Agree or disagree with the following statement, and explain your answer: Gogol doesn’t always recognize the feelings of those closest to him.

Gogol frequently does a poor job of understanding the feelings, motivations, and concerns of those around him. This is not to say that Gogol is an insensitive person, that he is selfish or careless with other people’s feelings. But, like his father, Gogol is an inward person. He keeps largely to himself, and though he is socially skilled, he seems to prefer being alone, or with one other person, to being in crowds. Especially in his romantic relationships, Gogol has trouble predicting his partner’s emotional responses, especially when he himself is worked up or stressed out. For example, after his father’s death, Gogol does not seem to realize that Maxine, despite her lack of knowledge of Bengali custom, wishes to help and support Gogol. Rather than allowing her to do so, he subtly pushes her away, and implies that she wouldn’t “get” what is happening within his family.

This response hurts Maxine, and contributes to their break-up. Although the narrator presents these events even-handedly, without arguing that Gogol has been callous with Maxine’s feelings, it becomes clear, on re-reading, that this is more or less what Gogol has done. Another moment of Gogol’s emotional insensitivity occurs in his marriage to Moushumi. On their first anniversary, Moushumi wears a dress she thinks Gogol might remember, from earlier in the courtship. But Gogol has no recollection of it at all. This response is upsetting to Moushumi, who nevertheless does not show it, not wanting to hurt his feelings in turn.

One might contrast Gogol’s emotional engagement, here, with his father’s response, on learning, years before, that Ashima’s father has passed away. Ashoke similarly wishes to keep this information to himself. But when he finally breaks down, he begins to cry, telling Ashima that he is deeply sorry for her loss. It is a moment of revealed intimacy for Ashoke, one the reader might not have expected in the earlier chapters of the novel.

Describe the influence of New England on the novel. In what way is this a novel of life in that particular region?

Although The Namesake takes up the lives of Bengali-Americans, and is deeply concerned with Bengali customs, religion, and other traditions, it is also a novel of America, and of the Northeast in particular. Lahiri goes to great lengths to describe the region in detail. Parts of Cambridge and the Boston metro area are explained to the reader, as is the Yale campus. Different neighborhoods in New York City also get their due. These are the locations where Lahiri’s characters reside, and she does her part to make these worlds seem real and alive for her readers.

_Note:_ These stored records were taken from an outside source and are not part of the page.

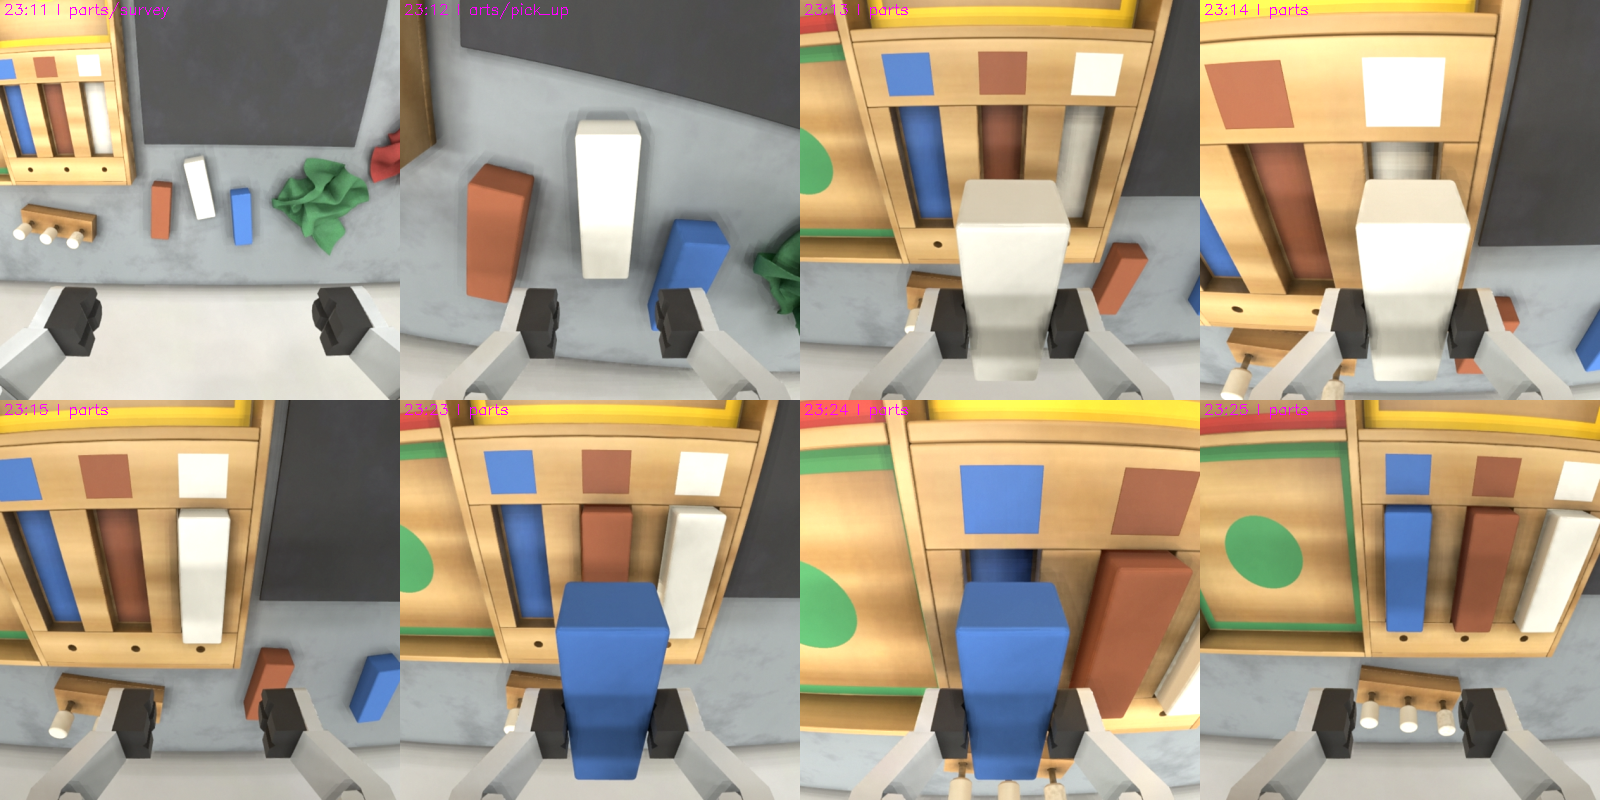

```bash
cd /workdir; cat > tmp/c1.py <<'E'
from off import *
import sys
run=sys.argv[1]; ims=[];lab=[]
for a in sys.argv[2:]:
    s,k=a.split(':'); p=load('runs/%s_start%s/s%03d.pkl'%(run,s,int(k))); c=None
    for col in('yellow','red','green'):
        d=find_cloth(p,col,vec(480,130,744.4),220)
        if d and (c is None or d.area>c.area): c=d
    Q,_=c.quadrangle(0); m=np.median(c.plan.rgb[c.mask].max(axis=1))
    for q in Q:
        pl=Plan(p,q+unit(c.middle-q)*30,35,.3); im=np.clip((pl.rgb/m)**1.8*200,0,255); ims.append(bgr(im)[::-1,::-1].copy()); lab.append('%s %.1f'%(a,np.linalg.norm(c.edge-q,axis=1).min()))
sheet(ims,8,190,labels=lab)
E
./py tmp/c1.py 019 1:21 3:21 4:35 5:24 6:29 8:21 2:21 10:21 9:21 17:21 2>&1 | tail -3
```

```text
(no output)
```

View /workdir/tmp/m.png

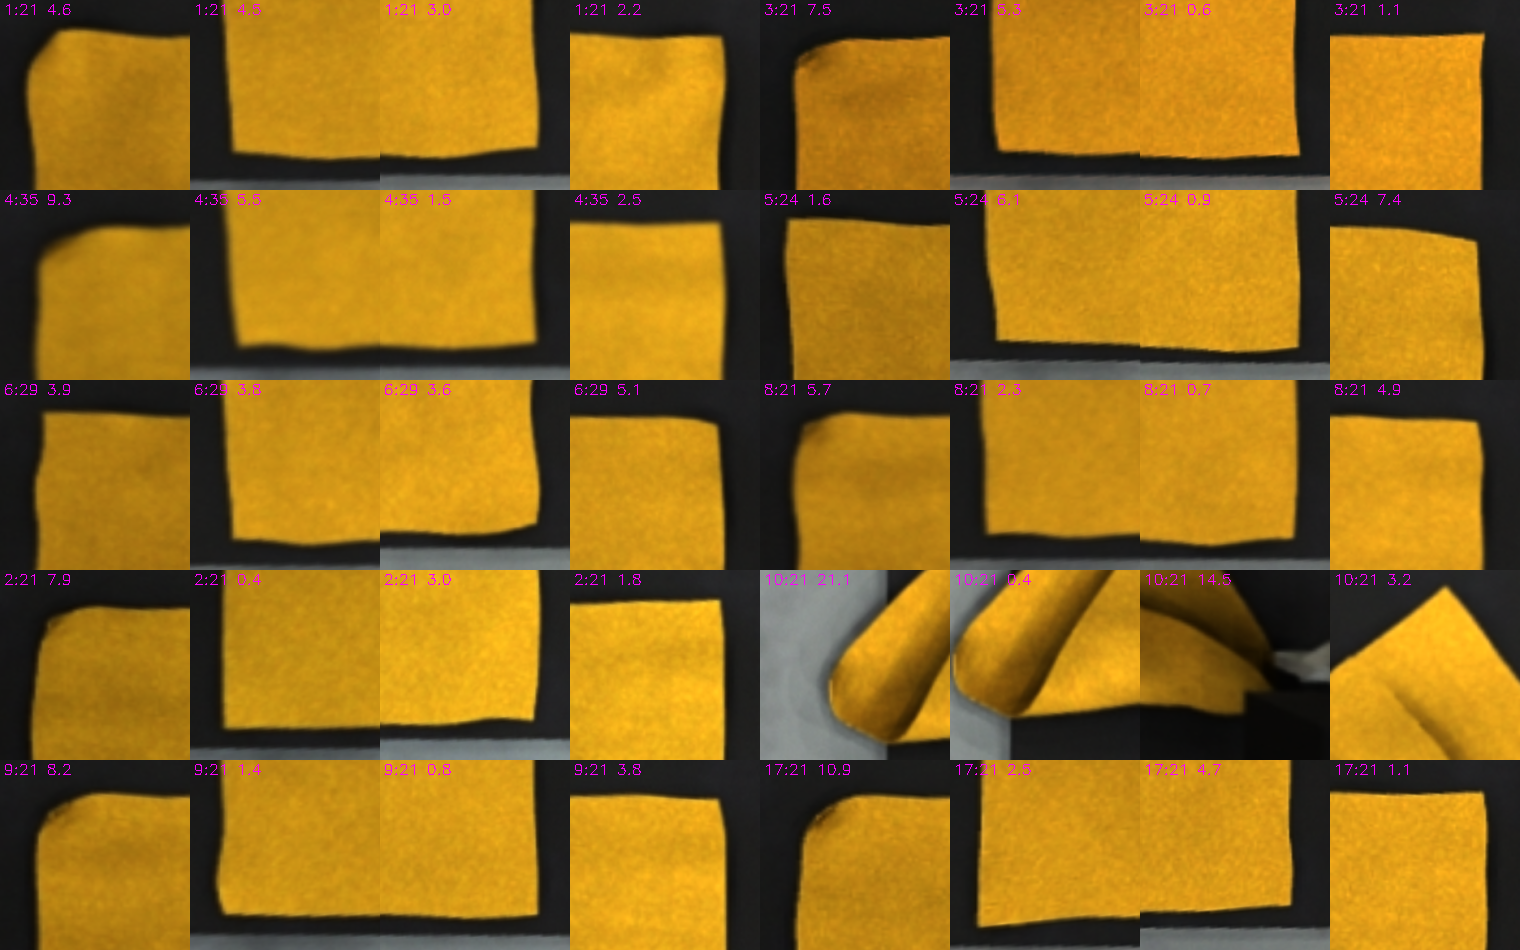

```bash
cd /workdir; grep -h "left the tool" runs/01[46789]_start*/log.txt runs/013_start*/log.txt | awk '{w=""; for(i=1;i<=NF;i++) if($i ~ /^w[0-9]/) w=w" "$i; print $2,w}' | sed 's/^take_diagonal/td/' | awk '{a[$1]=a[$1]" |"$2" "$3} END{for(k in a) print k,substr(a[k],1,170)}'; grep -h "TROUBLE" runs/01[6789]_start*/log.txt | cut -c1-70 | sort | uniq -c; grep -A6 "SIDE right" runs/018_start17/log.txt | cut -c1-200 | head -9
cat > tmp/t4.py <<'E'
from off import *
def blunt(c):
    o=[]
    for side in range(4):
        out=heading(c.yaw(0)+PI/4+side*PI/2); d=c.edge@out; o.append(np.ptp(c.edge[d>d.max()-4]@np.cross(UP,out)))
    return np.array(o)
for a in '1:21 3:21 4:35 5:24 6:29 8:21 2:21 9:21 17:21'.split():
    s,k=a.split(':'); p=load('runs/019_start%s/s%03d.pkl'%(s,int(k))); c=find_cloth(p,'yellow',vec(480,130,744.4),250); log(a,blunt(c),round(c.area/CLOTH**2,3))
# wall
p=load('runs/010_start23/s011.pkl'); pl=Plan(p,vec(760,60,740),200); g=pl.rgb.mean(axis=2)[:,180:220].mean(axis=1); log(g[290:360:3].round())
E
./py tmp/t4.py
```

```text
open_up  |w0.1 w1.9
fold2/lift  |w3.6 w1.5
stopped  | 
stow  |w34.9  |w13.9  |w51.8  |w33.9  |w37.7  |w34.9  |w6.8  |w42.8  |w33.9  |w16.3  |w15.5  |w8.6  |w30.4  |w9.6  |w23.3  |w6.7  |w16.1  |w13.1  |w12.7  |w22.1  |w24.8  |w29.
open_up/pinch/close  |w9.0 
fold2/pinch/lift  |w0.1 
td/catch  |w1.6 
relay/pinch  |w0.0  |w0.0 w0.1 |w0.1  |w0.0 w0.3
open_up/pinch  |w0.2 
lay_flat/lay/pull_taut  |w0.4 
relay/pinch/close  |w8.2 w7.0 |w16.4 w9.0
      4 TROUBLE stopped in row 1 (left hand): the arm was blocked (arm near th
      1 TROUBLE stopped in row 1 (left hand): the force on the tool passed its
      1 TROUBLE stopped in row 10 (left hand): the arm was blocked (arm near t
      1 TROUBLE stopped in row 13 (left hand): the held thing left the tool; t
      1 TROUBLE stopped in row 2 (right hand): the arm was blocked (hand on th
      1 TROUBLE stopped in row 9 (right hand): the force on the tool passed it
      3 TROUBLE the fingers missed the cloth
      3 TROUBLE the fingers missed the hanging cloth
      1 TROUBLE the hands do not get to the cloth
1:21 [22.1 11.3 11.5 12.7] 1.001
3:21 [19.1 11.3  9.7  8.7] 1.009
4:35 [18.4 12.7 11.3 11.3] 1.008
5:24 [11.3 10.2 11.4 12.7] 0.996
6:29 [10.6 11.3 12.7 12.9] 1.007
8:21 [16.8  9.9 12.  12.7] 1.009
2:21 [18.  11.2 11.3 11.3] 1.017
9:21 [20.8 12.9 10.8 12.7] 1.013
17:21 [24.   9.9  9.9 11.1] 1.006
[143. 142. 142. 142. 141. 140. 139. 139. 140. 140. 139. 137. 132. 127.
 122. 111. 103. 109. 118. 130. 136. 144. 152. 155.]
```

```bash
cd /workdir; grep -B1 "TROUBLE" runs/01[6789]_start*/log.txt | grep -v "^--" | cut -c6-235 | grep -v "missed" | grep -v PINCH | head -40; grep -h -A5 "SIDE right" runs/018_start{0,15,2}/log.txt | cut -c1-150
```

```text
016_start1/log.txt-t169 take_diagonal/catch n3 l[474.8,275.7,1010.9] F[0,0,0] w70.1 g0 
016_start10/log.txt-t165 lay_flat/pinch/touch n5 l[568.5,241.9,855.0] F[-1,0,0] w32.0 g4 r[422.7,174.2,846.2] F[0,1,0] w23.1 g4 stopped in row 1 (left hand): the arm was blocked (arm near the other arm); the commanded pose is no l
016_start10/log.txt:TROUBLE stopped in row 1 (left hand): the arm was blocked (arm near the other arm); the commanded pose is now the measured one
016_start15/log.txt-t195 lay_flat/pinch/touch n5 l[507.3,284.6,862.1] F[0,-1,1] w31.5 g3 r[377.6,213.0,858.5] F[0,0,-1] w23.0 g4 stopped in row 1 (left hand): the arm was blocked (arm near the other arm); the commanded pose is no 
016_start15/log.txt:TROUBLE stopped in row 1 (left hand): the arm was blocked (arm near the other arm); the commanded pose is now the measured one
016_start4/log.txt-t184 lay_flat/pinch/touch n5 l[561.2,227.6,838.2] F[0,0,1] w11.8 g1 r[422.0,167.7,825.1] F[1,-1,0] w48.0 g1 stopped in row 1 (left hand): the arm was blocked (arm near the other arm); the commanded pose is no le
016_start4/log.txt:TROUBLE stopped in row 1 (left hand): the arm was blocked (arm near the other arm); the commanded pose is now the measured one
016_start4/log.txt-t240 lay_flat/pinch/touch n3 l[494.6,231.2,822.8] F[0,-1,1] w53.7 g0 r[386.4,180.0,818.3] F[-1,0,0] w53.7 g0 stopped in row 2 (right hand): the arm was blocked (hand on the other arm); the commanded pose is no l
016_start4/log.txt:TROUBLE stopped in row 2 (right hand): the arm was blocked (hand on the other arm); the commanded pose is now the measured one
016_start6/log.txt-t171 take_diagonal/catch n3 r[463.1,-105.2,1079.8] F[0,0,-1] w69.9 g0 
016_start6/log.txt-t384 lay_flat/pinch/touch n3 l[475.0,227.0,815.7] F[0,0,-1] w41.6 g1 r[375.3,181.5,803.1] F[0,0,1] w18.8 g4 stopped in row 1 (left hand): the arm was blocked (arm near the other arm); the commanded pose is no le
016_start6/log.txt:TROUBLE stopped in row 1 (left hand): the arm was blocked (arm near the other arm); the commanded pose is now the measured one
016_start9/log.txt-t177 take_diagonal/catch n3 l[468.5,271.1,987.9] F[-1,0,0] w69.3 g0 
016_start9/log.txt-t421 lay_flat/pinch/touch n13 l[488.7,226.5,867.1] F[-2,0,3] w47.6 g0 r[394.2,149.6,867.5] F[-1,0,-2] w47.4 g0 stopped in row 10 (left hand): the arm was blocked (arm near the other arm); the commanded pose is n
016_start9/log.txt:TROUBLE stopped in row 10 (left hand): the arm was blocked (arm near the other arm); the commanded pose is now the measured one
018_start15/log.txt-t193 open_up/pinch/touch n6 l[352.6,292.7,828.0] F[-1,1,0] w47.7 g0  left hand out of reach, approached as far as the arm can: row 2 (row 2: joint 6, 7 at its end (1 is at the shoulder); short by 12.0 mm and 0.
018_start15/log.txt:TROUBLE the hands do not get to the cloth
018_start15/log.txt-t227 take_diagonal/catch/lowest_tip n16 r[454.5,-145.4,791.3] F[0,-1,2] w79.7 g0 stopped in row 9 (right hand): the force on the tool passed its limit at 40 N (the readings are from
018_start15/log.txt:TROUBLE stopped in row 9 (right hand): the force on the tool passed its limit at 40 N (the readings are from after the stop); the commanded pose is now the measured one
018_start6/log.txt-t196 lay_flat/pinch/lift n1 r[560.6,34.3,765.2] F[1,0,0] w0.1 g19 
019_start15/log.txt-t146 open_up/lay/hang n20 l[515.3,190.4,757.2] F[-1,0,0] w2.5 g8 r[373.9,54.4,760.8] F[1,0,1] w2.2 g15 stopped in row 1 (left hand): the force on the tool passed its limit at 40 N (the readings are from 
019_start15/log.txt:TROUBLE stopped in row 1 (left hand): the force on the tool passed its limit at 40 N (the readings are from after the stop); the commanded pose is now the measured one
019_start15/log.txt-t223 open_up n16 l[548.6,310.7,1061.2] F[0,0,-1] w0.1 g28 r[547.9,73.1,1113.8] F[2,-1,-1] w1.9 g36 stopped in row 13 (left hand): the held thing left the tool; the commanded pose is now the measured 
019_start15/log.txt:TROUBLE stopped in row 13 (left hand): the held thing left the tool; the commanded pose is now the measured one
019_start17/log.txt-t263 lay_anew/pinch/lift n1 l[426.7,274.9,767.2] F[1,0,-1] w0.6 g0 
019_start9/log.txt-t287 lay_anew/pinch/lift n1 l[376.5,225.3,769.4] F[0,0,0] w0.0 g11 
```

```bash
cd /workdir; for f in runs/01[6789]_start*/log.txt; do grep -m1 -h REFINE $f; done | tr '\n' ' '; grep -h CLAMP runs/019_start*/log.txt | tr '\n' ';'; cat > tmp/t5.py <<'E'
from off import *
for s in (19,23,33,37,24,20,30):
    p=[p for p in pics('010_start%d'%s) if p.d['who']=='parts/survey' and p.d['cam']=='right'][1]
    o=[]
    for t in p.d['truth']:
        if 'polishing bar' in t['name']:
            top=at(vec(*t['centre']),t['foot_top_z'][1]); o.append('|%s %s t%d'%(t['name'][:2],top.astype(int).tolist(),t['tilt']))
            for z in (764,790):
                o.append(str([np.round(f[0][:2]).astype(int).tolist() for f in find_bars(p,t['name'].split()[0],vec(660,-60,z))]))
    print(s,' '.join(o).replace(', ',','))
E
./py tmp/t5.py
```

Lahiri’s work therefore takes up identity in different forms. Some of that identity is racial and geographic, and is grounded in Calcutta, where Ashima and Ashoke are from. Some of that identity, however, is based on the “transplanted” life of immigrants to America, on the surroundings in which Ashima and Ashoke decide to raise their family. Lahiri’s point, therefore, is that the Gangulis’ America is every bit as authentic an America as that of their non-Indian neighbors down the street. This is true in Boston, in New Haven, and in New York. It is true when Gogol is dating Maxine, a young woman who feels especially “of the city.” And it is true when Gogol is with Moushumi, who is a product of the American (and European) educational systems. Lahiri demonstrates throughout the novel that place is important—and not always the places we might think. While Ashima, for example, orients her early life in America toward India, she grows far more comfortable in her adoptive home, America.

In what ways is the novel “nostalgic”? Do characters long for the past? If so, which ones, and how?

The Namesake is, in some ways, a novel of nostalgia, inasmuch as it is concerned with issues of memory, remembering, forgetting, and loss. But it uses these memories not so much to stay in the past as to move through it, into the present and the future. Thus, nostalgia becomes, for Lahiri, a means of approaching events that are yet to come.

Gogol, for example, thinks a great deal about his life as a younger man, especially once he embarks on his relationship with Moushumi. He recalls the times they were in the same room, at the same parties. He remembers her British accent and her love of reading. But Gogol does not wish to “remain” in this past, and he understands that Moushumi, now, is far different from what she was as a girl. He recognizes that he, too, has changed, grown up, matured. He has even changed his name, although Moushumi still remembers him as Gogol, at least in the beginning. But for Gogol, his shared history with Moushumi is at least part of their initial attraction.

Ashima, too, is drawn to the past. For years in Massachusetts, she thinks longingly of her family in Calcutta. She reads old letters from her parents, and during their visits to India, the family makes sure to meet up with scattered relatives and to pay obeisance to pictures of lost loved ones. But as Ashima ages, she realizes that a good deal of her “past,” some three decades, have taken place in the Boston area. That is a past from which she, too, can draw. Thus her nostalgia moves from an “India-centric” kind to a more inclusive, multicultural one.